An operator like HASH JOIN will be both complex and stop-and-go behavior: to build the hash table it has to call next() on the build side child until that operator returns false. It then calls next() on the probe side child operator until a match is found in the hash table, then return. Subsequent calls continue to call next() on the probe side child operator and return on hash table match, until the probe side child operator next() returns false (see Hash Join for a more thorough discussion).
Results
Results are returned back to the client program as the execution proceeds. As rows ‘bubble’ up the execution tree, the top operator is usually tasked with writing these rows into network buffers and sending them to back to the client. The result is not created first into some intermediate storage (memory or disk) and then sent back to the client, instead it is sent back as is being created (as the query executes). Sending the result back to the client is, of course, subject to the network flow control protocol. If the client is not actively consuming the result (eg. by calling SqlDataReader.Read()) then eventually the flow control will have to block the sending side (the query that is being executed) and this in turn will suspend the execution of the query.
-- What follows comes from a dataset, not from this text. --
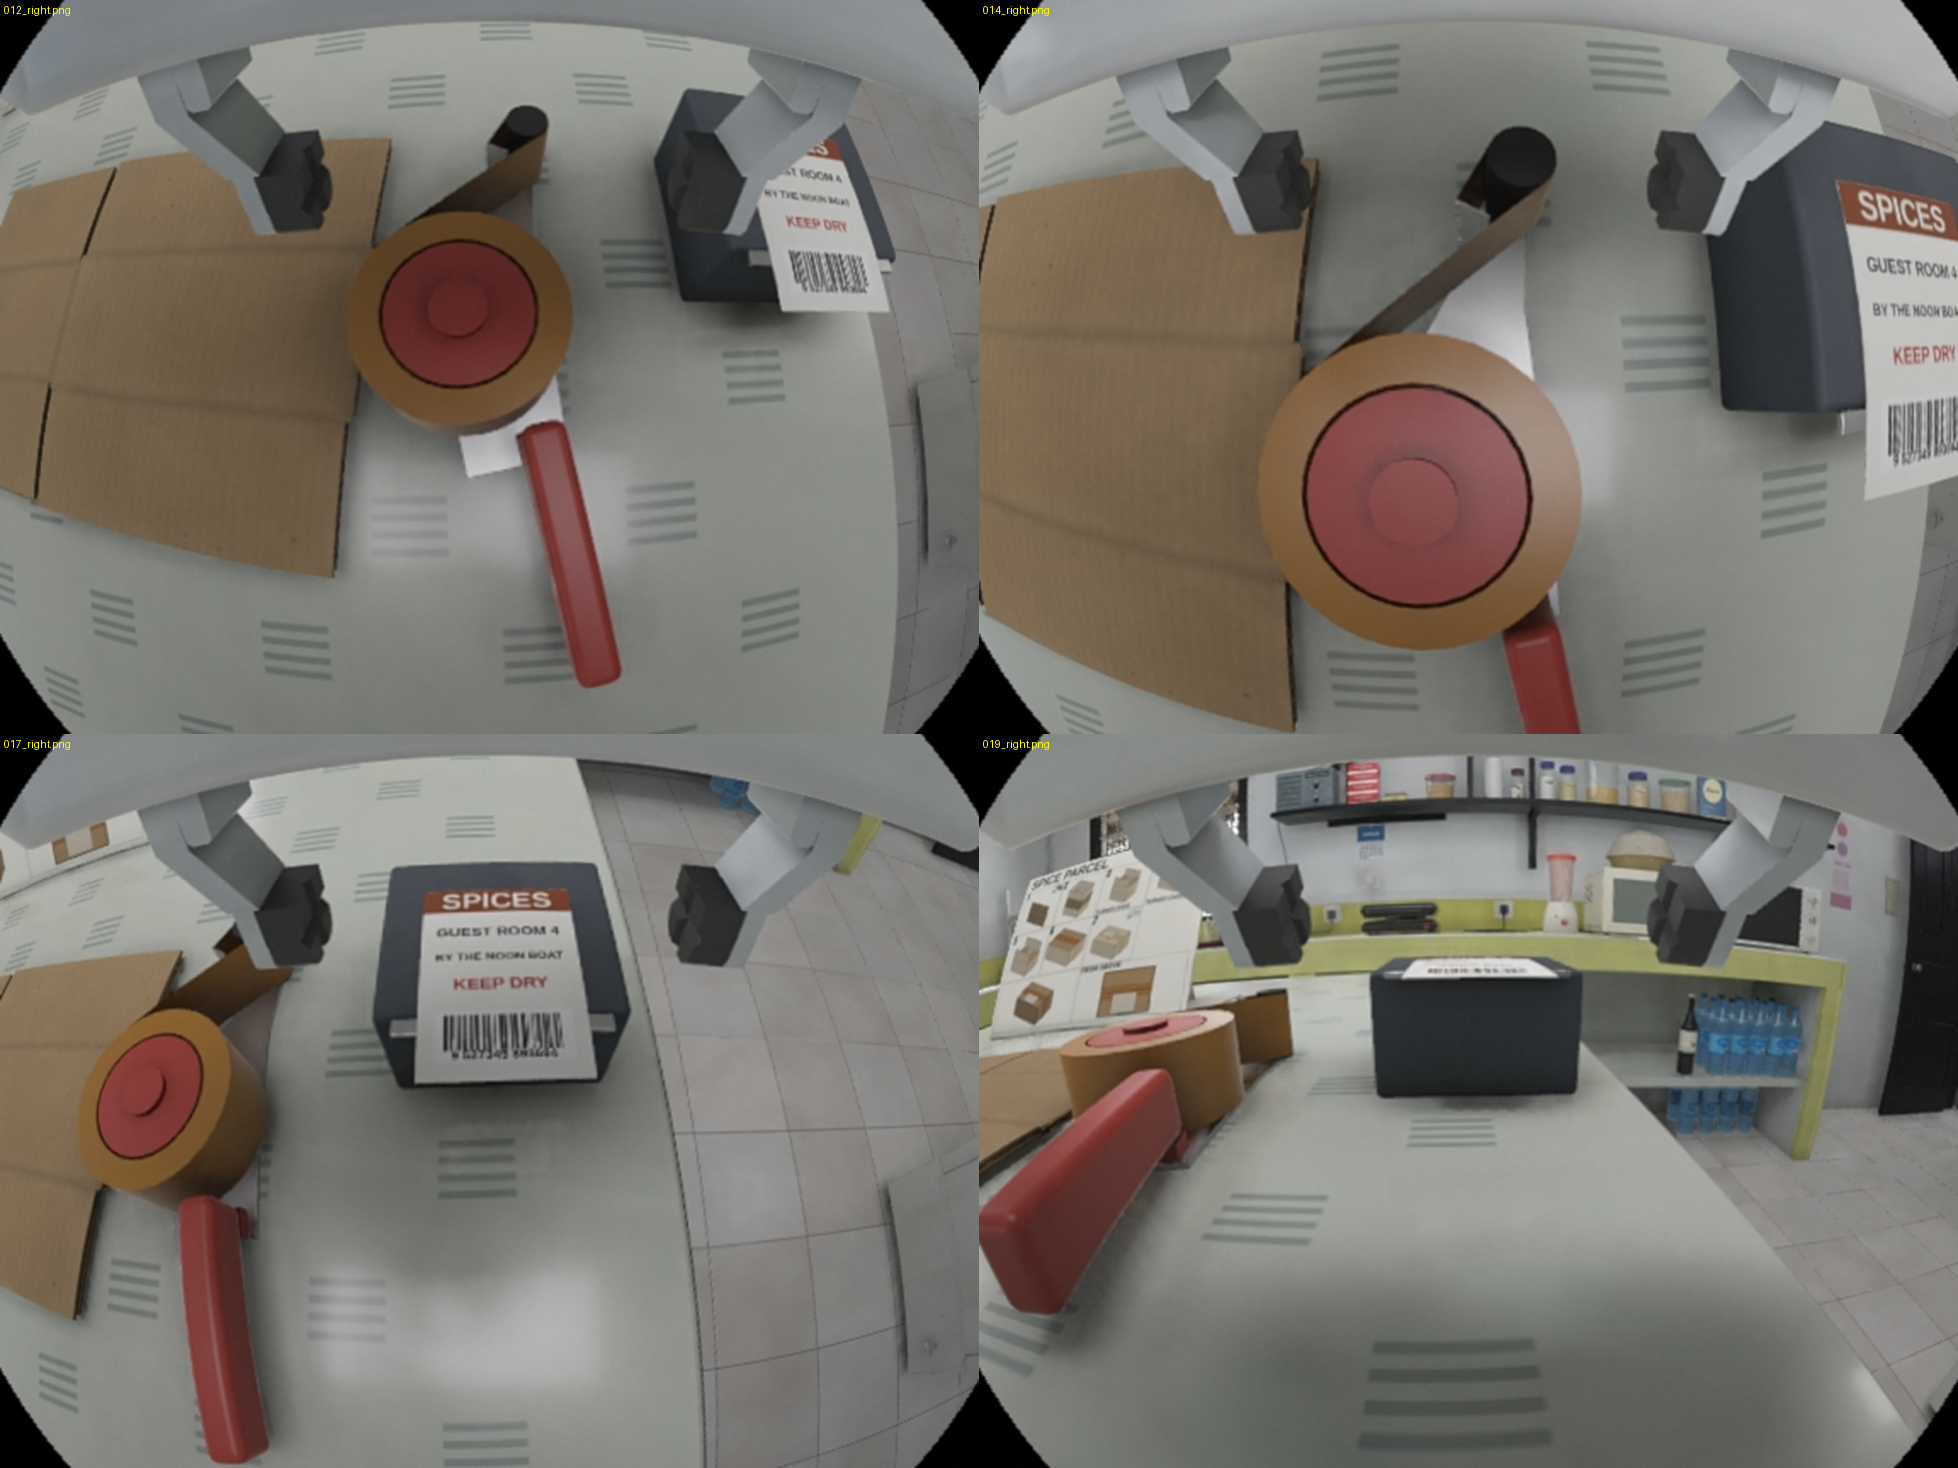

The query resumes and produces more results (continue iterating the execution plan) as soon as the network flow control relieves the required network resources.
An interesting case is OUTPUT parameters associated with the request. To return the output value back to the client the value has to be inserted into the network stream of data that flows from the query execution back to the client. The value can only be written back to the client at the end of execution, as the request finishes. This is why output parameter values can only be checked after all results were consumed.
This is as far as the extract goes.